Malheureusement, dans un environnement non traité, ils captent également tous les bruits parasites et toutes les réflexions (Les sons se réfléchissent sur les murs de votre pièce. Vous enregistrez ainsi votre source et toutes ses réflexions, dans ce qui ressemble parfois à une bouillie sonore).

Une solution peut être de se tourner vers des micros dynamiques. Même s’ils peuvent sembler moins flatteur au premier abord, votre mix pourrait s’en trouver réellement amélioré.

On trouve d’ailleurs le fameux SM57 de Shure dans tous les studios pros.

Shure SM57 (Photo by Enoc Valenzuela on Unsplash)

#2 – Eviter les murs

Vous l’avez compris, en prise de son à la maison, nos pires ennemies sont les réverbérations non maîtrisées.

Un bon moyen de les limiter c’est de s’éloigner au maximum des murs. Privilégiez un positionnement au centre de la pièce.

La plupart des micros que vous êtes susceptibles d’utiliser ont une directivité cardioïde. C’est à dire qu’ils sont plus sensible à ce qui se trouve devant eux que derrière eux. Il peut donc être judicieux d’éviter que le micro fasse face à une surface particulièrement réfléchissante comme une fenêtre où un mur complètement nu.

#3 – Se rapprocher du micro

Rapprochez-vous du micro !

Ca peut paraître évident, mais plus vous vous rapprocherez, plus la différence entre le volume sonore de la source et des bruits parasites sera importante.

Au mixage, les bruits indésirables et les réverbérations se feront plus discrets et seront moins problématiques.

#4 – Utiliser ce qu’on a sous la main

Une fois qu’on a compris que le gros des problèmes vient des réverbérations, on peut faire un traitement de fortune avec un peu d’astuce.

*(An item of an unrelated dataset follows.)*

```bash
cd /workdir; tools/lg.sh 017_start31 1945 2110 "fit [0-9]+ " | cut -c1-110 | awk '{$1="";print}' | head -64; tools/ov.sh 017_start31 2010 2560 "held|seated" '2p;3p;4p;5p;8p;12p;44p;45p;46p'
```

Une penderie peut faire une excellente cabine de chant !

Des oreillers posés sur des étagères vides, un rideau tendu devant une fenêtre, un tapis au sol, seront autant de petites choses qui pourront vous aidez.

Pas très scientifique comme approche, mais essayez ! Réécoutez pour voir ce qui fonctionne dans votre environnement !

#5 – Low cut !

Ce dernier pourrait presque être hors sujet car s’il peut s’appliquer à la prise de son, c’est surtout au mixage qu’on va le traiter.

Quand on enregistre dans de mauvaises conditions, on capte des bruits indésirables et particulièrement des basses fréquences : ronronnements électriques, moteur au loin, etc.

On peut s’affranchir d’une bonne partie de ces fréquences indésirables en utilisant un filtre coupe-bas (ou low cut, ou encore high pass – tout ça c’est la même chose). A part pour les instruments les plus graves (basse, grosse caisse), les fréquences en dessous de 80Hz (et quelques-fois même plus hautes) sont rarement utiles.

Le filtre coupe bas de mon Oktava MK2019

Au moment de la prise, on peut appliquer un low cut directement sur certains micros ou au niveau du préampli. Attention toutefois à ne pas aller trop loin au risque de perdre une partie des informations utiles.

Et vous ? Vous avez des astuces à partager ?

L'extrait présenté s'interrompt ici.